Perhaps the greenhorn greenhood pollinators, still crawl in at the base of the galea, where there is enough space, then clamber up between the column wings to escape because the other upward escape route is blocked, not by a triggered labellum but by 1) the lateral petals squeezing in, 2) back slanting yellow and white labellum spikes and 3) dense and interlocking column wing hairs, right up past the rostellum.

Fig. 28 from the Shenstone Block, Te Paki, 25 Oct 2001, shows those copious column wing hairs, the usual cobwebs, spider debris and a tiny insect skulking around, to add to the confusion.
Bigger bugs would need ladder rungs, for pollinating P. tasmanicum in the normal way.

Fig. 26 from 27 Sept 1997, shows no bugs but a fragment of its own pollinia on the base of the stigma, no doubt for fall-back self pollination after the insects have failed to cross pollinate it.

What do you think?

Fig. 29.

Pterostylis montana sensu Moore by Ian St George, showing the column with one wing removed.
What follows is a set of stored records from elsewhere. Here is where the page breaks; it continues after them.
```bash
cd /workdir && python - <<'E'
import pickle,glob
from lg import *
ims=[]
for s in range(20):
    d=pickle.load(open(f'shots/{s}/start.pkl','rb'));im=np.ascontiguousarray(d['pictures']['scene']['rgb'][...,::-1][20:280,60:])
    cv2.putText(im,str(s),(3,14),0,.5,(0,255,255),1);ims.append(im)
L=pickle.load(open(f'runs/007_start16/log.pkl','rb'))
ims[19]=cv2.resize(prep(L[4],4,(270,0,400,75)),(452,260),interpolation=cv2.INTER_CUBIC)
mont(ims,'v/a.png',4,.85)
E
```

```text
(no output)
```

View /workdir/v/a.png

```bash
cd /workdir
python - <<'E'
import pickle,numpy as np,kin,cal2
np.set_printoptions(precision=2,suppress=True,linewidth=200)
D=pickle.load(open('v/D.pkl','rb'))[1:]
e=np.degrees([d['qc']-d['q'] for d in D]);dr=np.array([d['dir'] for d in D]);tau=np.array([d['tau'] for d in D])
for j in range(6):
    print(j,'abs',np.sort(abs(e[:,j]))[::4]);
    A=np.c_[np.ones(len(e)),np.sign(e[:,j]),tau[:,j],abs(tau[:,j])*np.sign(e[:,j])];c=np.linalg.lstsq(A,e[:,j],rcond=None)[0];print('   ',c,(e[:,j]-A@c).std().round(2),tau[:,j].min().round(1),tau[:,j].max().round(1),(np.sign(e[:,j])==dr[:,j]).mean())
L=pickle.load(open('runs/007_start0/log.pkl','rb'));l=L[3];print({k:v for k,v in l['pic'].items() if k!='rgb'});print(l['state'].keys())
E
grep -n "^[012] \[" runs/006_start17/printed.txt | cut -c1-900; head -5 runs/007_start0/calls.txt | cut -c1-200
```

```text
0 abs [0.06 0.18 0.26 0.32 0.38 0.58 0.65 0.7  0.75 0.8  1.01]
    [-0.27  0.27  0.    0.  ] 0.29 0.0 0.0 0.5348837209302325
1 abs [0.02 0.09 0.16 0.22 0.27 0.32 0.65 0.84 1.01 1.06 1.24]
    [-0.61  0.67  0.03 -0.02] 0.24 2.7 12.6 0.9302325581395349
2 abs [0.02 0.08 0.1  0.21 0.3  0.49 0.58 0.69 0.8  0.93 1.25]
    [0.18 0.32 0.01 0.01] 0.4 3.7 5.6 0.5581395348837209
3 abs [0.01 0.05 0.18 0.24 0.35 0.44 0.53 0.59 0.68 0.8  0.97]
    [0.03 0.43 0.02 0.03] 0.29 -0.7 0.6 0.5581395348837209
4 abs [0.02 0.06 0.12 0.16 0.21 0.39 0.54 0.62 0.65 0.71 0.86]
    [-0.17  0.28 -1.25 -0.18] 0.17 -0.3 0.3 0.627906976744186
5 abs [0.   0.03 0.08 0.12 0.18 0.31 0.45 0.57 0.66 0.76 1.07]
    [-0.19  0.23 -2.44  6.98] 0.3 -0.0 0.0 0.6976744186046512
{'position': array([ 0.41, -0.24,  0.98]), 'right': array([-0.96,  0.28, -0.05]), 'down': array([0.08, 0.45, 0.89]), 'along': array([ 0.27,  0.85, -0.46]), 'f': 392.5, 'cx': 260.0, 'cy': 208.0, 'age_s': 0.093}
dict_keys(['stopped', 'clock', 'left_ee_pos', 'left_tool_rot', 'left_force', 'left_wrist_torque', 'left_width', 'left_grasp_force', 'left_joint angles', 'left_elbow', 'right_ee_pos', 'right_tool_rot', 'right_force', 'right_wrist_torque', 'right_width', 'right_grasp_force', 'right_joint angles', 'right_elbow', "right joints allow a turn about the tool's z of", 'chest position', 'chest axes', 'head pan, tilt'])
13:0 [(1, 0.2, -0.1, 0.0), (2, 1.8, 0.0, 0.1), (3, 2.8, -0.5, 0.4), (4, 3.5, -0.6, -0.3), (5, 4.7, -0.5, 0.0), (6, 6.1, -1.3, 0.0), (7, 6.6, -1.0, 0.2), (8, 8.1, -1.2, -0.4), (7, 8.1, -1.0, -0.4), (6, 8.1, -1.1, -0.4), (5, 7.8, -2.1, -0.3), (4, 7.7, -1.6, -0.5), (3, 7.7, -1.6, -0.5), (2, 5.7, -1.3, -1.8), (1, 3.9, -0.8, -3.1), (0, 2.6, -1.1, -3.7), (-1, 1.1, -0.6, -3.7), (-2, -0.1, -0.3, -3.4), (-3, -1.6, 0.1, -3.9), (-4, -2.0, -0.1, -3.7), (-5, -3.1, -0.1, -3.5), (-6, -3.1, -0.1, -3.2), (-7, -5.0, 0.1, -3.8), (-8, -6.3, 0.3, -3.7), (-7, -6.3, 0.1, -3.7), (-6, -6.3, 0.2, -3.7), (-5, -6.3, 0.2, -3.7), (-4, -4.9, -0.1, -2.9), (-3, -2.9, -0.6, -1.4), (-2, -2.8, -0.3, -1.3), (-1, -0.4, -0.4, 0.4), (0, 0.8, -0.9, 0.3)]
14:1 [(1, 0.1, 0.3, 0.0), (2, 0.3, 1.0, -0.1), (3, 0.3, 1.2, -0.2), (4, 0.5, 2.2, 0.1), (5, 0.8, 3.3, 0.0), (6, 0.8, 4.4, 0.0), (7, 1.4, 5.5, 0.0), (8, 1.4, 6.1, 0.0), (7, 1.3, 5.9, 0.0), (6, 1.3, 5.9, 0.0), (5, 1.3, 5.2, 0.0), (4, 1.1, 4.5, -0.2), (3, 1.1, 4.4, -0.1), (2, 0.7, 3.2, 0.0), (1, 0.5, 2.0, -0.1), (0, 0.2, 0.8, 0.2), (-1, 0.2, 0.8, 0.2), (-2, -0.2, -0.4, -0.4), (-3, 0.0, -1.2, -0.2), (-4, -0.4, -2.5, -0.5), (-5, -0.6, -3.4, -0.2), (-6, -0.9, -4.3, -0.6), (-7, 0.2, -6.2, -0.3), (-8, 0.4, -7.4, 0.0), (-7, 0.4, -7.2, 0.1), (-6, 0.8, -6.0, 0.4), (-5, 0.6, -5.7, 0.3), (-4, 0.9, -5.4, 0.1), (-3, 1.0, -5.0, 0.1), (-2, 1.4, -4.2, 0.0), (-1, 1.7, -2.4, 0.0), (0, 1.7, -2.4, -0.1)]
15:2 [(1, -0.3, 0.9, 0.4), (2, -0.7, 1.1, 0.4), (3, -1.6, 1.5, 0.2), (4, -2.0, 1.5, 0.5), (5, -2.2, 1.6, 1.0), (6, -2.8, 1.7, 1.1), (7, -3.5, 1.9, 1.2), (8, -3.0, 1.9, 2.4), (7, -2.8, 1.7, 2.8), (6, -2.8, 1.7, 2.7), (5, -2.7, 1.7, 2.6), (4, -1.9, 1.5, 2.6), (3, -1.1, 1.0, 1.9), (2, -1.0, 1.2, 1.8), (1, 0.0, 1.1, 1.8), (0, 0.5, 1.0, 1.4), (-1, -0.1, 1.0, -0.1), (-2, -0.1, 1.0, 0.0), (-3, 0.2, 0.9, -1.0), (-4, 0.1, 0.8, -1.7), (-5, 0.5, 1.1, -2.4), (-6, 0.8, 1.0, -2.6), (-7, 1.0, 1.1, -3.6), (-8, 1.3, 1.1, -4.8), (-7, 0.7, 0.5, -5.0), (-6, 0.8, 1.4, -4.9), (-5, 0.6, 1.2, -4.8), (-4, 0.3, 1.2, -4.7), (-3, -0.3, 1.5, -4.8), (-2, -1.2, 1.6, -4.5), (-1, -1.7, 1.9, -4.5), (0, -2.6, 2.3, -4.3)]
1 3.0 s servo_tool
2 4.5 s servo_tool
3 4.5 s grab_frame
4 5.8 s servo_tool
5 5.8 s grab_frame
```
Note the rostellum below the pollinia, hairs on the inner margin of the column wing, swollen heart shaped stigma having caught its own pollinium as it dropped.

Fig. 28.

Plumatochilos tasmanicum Shenstone Block, Te Paki, 25 Oct 2001, shows spider debris in copious column wing hairs which are squeezed by the lateral petals thus blocking one of the pollinator's escape routes leaving only, through the column wings past the pollinia.

The tiny insect on the left may be a red herring.

Fig. 26.

Plumatochilos tasmanicum with window, showing no bug but a piece of its own pollinium where it has dropped onto the base of the stigma and effected fall-back self pollination.

Both column wings show hairs at the tip, the remainder being obscured inside the wings.